218 posts by Kaye

Life can be such a hustle-bustle sometimes!  As a ‘woman of years in the “Middle” of my life’, I keep trying to see the beauty, the good, the remarkable, the peaceful, the joyful side of life…it’s what keeps me keeping on!  I’m a proponent of The Law of Attraction, and I make conscious effort to keep  my innermost Self  connected to Source Energy.  I believe  the energy that comes from me is exactly the energy which will be returned to me in life experience.

On any given day, I awaken to the NOW, and usually,  the day unfolds happily to moments of fruitful labor around my house, or from other intentional activities.  I entertain light-hearted loving thoughts.  I forget that my love to others is the greatest gift I can give.  The more unconditional it is, the more powerful it is as it leaves me and finds its way to someone else.  It’s not even a deliberate action by me…it is by nature an extension of me.  I’m not even aware of the many different displays that my love shows.  It just happens when it happens and all is well, until there’s a disruption…a backlash…a crashing sound to my beingness that hurts!  Oh, does it hurt!  Of course, I dig deep into my thoughts wondering how this can happen when essentially I know my intentions are good.

Love displays differently…from a smile, to  any number of simple kind actions – even a spontaneous gift.  When we display our  love to our dearest ones, it is that deep-love connection that kindles our feelings in warm and sincere ways, and there’s no telling how it manifests its goodness.  How, then, can such a selfless action result in hurt?

I’ve come to now believe when I give love it is the giving of Essential Self and there can be no room for hurt or disappointment.  It is when I make it personal, I feel hurt.  But love isn’t personal…it just IS.  It is our natural, essential state of being.   Said a different way:  a person needs money, and I ask “how much do you need?”  The person answers “twenty-five dollars will do”, and I respond, “take fifty, just in case.”   All in good will. All from the heart.  All in the name of love. I have it to give.

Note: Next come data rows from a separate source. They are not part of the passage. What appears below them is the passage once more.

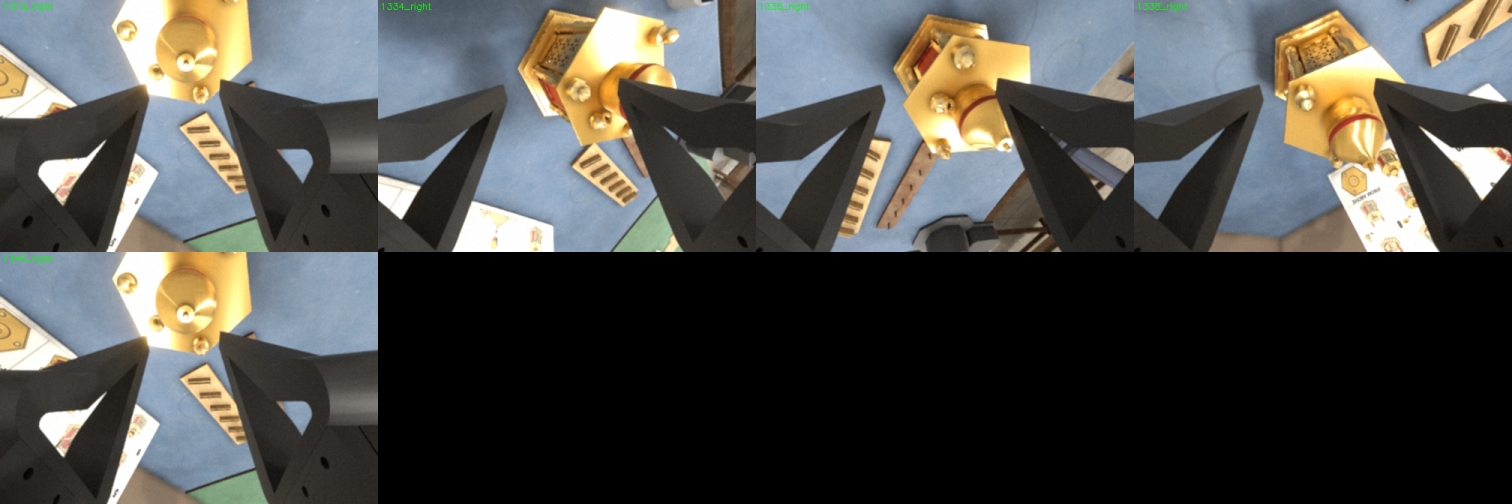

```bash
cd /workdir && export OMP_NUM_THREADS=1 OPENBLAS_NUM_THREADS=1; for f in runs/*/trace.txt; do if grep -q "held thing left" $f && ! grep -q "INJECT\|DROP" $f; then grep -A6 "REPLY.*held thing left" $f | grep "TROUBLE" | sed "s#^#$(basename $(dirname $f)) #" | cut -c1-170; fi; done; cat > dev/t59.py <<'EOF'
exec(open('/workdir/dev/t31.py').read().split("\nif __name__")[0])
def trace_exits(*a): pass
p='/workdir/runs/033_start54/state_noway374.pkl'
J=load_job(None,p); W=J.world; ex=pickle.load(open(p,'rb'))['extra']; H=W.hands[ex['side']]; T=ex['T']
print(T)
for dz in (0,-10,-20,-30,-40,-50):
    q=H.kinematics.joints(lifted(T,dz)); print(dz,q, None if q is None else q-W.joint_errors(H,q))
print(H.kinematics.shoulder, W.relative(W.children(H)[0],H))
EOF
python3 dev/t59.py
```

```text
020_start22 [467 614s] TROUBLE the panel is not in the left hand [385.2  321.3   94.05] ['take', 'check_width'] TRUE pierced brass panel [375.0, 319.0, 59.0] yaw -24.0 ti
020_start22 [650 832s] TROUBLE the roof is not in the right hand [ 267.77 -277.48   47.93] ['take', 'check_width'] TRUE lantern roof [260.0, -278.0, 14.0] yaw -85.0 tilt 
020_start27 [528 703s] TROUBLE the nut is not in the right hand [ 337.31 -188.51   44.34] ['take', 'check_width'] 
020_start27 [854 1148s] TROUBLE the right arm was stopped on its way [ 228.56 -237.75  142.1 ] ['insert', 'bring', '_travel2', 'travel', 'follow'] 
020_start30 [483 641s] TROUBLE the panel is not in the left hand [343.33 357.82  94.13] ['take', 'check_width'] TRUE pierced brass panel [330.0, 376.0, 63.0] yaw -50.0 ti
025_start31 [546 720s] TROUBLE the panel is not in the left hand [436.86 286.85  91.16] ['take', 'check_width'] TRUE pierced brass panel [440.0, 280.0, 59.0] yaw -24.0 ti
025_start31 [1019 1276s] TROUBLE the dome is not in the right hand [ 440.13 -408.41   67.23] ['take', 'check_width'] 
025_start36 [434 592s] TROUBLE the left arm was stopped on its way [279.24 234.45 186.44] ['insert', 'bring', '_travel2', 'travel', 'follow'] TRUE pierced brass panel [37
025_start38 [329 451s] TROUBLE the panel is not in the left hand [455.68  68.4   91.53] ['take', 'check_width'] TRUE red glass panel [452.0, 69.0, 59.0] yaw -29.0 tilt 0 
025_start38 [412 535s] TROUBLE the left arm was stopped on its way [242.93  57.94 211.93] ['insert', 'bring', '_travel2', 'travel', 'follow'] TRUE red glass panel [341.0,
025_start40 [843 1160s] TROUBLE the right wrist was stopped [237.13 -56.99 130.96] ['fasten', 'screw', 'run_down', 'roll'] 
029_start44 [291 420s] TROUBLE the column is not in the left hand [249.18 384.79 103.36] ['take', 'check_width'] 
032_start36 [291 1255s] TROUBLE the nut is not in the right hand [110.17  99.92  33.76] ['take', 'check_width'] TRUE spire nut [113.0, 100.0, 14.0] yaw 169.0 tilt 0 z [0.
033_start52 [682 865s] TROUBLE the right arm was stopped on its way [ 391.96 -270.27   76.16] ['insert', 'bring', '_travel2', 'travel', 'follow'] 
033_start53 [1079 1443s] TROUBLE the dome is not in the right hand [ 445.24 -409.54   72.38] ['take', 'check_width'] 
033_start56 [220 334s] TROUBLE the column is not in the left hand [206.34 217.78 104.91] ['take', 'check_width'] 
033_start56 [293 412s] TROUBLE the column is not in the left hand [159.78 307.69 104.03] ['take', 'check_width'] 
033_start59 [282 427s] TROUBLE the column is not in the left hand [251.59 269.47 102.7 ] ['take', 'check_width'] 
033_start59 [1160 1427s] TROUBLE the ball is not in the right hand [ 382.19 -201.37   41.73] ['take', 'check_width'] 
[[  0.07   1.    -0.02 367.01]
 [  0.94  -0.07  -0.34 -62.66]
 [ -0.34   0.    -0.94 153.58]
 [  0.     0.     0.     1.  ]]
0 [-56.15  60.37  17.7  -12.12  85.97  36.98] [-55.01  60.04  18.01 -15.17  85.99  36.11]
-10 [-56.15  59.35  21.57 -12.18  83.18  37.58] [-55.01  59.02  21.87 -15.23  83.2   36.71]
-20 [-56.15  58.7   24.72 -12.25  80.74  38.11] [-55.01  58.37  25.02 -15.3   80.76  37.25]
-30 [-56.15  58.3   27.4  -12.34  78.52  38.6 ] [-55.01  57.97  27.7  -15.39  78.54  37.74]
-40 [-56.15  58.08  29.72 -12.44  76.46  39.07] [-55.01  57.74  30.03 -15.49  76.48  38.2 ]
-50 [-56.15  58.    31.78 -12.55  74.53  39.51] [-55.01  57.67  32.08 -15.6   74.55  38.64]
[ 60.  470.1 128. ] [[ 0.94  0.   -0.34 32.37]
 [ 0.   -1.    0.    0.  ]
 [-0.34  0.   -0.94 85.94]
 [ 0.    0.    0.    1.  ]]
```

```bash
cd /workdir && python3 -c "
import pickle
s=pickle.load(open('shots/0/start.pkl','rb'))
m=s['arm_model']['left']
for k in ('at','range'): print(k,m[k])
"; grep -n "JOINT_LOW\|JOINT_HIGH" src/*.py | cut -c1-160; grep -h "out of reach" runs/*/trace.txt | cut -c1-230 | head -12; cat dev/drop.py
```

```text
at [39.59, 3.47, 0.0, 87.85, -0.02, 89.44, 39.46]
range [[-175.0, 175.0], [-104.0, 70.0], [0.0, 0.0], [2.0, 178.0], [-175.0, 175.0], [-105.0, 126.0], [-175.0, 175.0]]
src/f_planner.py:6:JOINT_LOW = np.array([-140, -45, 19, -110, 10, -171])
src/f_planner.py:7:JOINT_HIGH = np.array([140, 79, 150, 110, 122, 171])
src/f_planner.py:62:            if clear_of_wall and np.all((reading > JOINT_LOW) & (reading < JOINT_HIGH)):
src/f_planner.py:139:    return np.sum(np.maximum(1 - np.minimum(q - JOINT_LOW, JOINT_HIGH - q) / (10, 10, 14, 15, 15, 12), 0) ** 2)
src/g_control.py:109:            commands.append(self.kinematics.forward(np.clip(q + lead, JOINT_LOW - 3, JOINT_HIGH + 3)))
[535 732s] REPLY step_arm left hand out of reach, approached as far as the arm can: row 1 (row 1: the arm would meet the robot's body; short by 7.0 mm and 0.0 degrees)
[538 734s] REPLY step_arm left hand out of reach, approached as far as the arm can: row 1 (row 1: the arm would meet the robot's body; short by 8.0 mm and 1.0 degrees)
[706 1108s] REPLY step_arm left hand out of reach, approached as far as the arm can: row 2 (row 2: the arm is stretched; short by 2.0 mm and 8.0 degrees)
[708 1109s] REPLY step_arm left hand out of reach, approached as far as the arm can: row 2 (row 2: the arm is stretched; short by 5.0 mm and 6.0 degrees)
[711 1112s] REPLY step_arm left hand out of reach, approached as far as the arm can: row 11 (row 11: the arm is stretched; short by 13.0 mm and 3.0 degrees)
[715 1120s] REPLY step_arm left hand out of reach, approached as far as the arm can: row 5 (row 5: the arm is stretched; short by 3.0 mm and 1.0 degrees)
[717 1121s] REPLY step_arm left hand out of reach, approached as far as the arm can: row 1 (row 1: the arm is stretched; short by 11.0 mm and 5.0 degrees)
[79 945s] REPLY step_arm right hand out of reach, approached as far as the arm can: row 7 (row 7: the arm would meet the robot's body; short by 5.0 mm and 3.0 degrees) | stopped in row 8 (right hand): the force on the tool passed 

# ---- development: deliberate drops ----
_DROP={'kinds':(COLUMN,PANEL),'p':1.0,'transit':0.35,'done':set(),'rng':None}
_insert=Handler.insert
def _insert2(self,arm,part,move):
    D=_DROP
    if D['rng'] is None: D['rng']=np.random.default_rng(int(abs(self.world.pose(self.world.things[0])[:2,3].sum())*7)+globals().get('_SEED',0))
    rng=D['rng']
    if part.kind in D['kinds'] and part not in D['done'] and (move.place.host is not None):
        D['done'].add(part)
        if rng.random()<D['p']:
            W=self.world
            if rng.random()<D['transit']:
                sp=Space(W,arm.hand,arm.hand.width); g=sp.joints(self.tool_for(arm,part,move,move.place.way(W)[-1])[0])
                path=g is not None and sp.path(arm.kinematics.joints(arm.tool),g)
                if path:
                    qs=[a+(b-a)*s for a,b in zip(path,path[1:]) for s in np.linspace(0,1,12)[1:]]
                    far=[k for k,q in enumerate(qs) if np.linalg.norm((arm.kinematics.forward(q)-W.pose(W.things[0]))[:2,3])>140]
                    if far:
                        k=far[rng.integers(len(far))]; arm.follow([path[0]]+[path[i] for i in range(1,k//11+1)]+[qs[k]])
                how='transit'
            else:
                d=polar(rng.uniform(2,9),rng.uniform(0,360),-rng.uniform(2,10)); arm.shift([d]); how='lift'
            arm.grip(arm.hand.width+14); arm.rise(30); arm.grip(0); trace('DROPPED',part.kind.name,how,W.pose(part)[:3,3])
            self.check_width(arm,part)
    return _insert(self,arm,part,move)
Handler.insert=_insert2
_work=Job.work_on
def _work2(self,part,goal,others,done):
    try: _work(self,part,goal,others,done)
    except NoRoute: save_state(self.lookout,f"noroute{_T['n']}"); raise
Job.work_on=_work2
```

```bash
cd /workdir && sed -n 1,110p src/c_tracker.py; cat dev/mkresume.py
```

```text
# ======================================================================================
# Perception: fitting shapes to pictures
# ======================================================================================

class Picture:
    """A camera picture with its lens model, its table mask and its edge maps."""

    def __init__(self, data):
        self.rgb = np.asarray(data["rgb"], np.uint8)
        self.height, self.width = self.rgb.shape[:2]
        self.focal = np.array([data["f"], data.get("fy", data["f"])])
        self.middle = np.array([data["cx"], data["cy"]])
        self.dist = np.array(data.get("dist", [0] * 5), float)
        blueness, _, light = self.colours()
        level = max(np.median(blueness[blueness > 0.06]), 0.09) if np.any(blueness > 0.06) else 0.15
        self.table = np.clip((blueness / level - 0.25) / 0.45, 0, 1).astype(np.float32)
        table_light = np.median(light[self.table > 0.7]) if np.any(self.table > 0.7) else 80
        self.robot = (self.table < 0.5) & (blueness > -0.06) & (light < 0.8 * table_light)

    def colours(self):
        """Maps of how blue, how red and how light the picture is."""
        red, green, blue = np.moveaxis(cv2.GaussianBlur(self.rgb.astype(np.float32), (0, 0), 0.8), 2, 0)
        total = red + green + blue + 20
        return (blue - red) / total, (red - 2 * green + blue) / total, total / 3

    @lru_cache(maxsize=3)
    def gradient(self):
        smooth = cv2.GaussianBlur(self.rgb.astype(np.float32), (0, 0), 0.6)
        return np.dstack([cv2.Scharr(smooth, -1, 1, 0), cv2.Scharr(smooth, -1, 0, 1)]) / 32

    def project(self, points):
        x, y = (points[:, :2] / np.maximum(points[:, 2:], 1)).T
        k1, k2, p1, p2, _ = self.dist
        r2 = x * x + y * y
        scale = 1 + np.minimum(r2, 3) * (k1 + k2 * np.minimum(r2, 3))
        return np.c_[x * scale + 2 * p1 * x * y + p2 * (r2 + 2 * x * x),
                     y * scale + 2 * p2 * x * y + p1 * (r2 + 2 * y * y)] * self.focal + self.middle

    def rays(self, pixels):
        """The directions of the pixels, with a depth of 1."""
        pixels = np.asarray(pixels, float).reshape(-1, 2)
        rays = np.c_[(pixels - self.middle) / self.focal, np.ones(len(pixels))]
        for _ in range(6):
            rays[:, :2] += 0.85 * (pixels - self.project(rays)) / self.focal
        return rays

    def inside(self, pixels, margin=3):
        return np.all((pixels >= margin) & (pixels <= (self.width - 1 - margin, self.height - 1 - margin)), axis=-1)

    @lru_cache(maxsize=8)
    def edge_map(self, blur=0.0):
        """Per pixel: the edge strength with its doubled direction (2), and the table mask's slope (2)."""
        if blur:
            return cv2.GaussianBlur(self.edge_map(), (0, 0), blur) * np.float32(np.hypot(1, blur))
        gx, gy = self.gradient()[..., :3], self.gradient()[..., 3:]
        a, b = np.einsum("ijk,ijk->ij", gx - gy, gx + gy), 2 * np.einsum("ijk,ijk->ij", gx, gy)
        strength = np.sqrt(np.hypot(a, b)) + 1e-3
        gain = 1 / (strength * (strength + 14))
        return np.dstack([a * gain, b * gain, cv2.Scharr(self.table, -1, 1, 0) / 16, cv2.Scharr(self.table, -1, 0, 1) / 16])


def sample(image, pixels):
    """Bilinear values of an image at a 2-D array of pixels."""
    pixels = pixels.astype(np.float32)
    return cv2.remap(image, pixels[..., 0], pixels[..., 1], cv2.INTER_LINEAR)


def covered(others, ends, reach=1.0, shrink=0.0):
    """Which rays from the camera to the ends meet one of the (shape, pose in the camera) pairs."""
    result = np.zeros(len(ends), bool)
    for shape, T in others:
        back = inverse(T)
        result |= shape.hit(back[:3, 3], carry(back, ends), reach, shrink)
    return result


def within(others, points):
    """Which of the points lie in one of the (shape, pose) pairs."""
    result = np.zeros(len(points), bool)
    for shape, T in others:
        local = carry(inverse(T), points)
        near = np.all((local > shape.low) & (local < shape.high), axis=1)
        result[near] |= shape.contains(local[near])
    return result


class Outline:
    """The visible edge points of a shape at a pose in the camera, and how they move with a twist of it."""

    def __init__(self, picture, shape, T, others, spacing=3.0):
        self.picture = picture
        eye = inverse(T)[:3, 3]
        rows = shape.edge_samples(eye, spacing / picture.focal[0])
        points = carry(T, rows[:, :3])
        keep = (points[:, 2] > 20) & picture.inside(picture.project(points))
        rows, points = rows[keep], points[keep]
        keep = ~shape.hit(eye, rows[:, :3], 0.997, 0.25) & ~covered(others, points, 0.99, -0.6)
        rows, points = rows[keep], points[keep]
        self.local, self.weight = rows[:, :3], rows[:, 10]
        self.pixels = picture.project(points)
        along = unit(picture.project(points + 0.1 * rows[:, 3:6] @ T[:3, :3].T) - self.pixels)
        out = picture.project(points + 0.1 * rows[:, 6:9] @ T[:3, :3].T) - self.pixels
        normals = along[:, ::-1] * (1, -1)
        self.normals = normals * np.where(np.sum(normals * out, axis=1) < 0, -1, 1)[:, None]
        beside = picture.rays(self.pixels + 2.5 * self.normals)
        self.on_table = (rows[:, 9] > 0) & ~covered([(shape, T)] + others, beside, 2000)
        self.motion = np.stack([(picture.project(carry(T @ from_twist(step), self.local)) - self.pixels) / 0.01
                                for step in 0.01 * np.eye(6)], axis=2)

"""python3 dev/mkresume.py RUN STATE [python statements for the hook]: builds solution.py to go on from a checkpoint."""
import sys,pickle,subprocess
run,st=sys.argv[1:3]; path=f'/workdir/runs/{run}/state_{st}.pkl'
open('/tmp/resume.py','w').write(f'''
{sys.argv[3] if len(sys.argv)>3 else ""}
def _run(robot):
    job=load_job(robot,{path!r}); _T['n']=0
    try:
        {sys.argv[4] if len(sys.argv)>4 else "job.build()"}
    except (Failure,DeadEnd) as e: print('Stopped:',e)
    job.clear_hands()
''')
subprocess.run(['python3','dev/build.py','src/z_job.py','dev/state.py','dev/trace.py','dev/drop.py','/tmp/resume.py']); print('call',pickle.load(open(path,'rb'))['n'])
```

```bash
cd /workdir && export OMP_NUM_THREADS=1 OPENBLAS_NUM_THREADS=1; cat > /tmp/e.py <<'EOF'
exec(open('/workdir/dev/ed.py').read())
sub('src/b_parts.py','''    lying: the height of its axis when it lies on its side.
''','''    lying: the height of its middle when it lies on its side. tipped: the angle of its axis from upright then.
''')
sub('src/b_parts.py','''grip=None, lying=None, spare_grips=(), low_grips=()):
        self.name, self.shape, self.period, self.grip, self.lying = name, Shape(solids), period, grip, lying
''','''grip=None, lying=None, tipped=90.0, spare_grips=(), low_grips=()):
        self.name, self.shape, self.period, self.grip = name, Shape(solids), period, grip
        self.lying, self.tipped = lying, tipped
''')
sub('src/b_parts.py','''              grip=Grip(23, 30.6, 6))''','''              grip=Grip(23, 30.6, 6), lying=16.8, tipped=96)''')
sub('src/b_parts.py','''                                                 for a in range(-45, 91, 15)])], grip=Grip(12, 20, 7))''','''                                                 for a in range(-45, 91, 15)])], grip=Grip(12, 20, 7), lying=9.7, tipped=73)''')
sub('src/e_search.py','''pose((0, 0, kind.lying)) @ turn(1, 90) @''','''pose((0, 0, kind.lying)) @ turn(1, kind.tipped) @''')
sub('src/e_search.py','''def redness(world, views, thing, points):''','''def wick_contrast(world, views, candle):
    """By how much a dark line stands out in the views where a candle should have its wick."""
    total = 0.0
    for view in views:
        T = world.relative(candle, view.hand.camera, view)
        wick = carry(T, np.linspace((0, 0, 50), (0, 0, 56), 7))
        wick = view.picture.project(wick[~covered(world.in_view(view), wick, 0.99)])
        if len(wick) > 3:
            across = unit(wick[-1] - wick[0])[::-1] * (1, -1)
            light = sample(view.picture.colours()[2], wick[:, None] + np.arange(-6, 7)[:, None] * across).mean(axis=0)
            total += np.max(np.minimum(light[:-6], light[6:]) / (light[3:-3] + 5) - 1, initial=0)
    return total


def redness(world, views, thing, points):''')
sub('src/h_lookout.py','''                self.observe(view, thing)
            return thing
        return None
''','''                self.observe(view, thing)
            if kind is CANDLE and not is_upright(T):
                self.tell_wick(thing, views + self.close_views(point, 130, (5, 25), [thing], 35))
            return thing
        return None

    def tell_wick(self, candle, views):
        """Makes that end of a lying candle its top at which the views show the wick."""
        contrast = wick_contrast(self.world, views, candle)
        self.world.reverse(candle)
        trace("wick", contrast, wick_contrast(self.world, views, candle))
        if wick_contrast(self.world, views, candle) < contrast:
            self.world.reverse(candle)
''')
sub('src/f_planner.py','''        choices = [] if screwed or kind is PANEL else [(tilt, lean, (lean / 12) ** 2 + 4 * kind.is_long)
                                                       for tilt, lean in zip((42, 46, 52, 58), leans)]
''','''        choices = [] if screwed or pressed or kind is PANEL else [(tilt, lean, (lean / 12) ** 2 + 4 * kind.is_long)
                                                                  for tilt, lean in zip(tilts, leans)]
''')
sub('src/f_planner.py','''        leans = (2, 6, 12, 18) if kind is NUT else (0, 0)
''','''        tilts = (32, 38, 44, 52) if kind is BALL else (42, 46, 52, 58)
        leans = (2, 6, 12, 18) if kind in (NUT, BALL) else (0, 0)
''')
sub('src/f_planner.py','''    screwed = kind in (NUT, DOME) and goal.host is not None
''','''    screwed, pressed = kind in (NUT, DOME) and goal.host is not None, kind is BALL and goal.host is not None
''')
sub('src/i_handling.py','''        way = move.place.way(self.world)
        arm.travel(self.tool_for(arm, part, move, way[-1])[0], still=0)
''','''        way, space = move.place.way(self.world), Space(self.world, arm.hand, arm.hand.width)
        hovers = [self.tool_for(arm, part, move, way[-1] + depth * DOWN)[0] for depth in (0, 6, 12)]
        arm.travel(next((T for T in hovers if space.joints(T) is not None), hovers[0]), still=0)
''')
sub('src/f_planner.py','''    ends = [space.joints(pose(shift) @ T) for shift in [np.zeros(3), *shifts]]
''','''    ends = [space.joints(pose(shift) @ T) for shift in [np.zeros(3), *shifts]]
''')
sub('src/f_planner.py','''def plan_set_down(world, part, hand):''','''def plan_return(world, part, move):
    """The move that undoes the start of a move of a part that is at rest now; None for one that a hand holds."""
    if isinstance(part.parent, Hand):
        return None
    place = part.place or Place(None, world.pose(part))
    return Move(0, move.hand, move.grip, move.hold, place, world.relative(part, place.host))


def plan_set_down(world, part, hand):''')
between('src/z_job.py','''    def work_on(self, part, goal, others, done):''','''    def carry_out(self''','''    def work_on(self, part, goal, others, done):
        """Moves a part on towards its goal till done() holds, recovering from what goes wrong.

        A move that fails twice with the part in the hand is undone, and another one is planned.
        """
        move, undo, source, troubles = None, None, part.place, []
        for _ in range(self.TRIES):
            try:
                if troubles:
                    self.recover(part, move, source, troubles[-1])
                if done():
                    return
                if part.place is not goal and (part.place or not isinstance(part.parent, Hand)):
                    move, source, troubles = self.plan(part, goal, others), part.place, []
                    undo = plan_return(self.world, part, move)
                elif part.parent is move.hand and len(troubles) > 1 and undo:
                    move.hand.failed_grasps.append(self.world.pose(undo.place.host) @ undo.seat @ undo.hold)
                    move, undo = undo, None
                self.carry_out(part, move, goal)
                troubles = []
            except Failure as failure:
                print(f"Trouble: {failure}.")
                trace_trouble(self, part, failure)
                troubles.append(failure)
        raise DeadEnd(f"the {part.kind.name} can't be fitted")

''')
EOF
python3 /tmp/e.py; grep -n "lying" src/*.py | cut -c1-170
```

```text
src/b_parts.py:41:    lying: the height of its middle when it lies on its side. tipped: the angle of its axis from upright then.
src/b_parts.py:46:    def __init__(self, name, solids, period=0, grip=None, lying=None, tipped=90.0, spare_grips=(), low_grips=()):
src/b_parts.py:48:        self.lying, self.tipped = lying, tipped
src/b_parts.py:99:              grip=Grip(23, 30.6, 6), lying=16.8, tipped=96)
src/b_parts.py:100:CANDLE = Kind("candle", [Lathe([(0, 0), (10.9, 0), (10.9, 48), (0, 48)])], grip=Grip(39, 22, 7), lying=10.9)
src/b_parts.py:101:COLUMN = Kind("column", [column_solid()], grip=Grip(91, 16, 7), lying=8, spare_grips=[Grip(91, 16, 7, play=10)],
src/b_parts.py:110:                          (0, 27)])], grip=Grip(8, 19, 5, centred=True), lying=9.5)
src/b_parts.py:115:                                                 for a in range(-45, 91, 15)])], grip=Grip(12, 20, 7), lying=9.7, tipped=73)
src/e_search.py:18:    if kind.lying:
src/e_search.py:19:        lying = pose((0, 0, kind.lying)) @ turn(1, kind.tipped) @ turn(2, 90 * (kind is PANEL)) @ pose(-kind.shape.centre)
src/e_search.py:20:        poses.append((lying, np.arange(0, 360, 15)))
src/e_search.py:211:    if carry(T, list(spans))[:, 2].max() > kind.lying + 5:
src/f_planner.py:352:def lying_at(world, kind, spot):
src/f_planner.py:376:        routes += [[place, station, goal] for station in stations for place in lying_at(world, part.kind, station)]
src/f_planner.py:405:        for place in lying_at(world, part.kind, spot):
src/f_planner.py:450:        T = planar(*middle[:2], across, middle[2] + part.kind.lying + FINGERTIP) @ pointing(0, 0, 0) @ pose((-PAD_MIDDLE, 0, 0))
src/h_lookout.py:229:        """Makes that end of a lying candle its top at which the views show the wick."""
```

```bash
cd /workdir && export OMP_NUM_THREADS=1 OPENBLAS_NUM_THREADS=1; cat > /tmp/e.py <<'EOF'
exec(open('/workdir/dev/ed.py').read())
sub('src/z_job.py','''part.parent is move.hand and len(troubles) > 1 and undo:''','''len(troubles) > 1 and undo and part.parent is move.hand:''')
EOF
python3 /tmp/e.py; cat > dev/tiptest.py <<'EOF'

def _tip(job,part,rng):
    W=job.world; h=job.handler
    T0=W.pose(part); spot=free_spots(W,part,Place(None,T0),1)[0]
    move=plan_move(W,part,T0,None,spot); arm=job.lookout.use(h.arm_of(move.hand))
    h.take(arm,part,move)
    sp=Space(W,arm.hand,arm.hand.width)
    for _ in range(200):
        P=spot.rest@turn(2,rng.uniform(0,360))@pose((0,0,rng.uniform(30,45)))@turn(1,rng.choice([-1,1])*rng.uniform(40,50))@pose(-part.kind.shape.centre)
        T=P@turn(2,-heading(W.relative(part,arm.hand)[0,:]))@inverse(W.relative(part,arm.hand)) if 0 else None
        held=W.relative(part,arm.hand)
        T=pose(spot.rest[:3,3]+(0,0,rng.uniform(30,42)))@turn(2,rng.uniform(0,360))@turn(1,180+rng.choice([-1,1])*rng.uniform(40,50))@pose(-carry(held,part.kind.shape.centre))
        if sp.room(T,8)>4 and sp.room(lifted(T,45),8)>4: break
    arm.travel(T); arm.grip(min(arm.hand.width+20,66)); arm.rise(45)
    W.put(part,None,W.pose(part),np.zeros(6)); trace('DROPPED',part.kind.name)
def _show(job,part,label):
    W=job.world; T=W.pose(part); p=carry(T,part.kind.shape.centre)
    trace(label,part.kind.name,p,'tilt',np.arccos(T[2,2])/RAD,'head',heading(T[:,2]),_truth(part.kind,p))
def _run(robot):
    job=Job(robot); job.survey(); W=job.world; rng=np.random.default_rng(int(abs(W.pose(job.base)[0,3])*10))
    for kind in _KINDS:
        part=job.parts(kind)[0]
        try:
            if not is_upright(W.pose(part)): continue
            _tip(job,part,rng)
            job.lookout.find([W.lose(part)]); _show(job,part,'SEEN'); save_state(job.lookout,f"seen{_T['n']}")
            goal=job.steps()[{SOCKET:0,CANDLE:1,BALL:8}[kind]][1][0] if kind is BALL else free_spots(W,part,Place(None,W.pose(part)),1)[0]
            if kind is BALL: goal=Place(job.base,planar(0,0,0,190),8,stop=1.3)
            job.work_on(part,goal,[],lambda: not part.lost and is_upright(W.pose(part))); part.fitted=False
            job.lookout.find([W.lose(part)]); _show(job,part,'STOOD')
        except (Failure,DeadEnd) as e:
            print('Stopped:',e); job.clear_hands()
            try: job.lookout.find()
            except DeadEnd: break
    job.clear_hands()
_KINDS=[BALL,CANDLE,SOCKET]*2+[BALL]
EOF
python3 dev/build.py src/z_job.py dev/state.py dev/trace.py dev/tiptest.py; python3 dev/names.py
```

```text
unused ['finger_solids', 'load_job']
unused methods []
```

If it is paid back, this is good.  If it is not, it is still good.

When a person means well, and in good heart acts accordingly, this intention is love.  What the recipient does with a loving gift need not concern  the giver.       ~Gaya 

Blessed Be.  To All Be Blessed.

 

Need More?  No I have plenty.

I was musing the word “abundance” the other day, and it is such a big word!  In my mind’s eye I see overflowing…every thing in every way!  We’ve seen the grand cornucopia with foods of every variety flowing outward.  We see homes that are really mansions, in which the staff to keep them up far outnumber the owners.  Collectors display garages full, rooms full, wine cellars full.  All this, and more, is Abundance.

There are those who have aged gracefully who have an aura about them of peace and tranquility, of appreciation for their stage of life and what they have accomplished, and these same ones are in touch with their health which allows them to enjoy their privilege of living the life they have been given.  This is Abundance.

There is the family, young or old, which celebrates reunions and holidays and all togetherness with the extension of that family, with exuberance and joy and gratitude and love, and this fabulous connection has nothing to do with where they live, how much money they have, or even how much food they have in their pantry.  It has to do with the heart of it all.  This is Abundance.

There are those in life who have no living family, few friends, live meagerly, and look forward to every day, in full appreciation of the ‘nature of it all’…they notice the ‘little things’…they’re grateful for the warmth of the sun, the flowers that bloom, the smiles on others’ faces, their ability to get where they have to go.  They take each day as it comes and at the end of each, they are satisfied.  This is Abundance.

I’ve stated all the time we have is all the time we need.  Now I ponder the word “satisfied”.  I’m sitting in my own home, typing on my own computer, fully clothed, looking forward to breakfast, listening to the wind chimes from the sweet breeze outside.  My doors and windows are open and here, it is the latter part of May, in Arizona.  The temperature is a bit chilly!  There is nothing but ‘good’ around me…and I feel ‘good’ within me too.  I like the feeling of ‘enough’.  I muse now, why do I keep looking for another brass ring to grasp?  Perhaps, it has more to do with ‘filling in the gaps’ of awareness and bringing myself even more joy and happiness than I already express with my gratitude for each and every day.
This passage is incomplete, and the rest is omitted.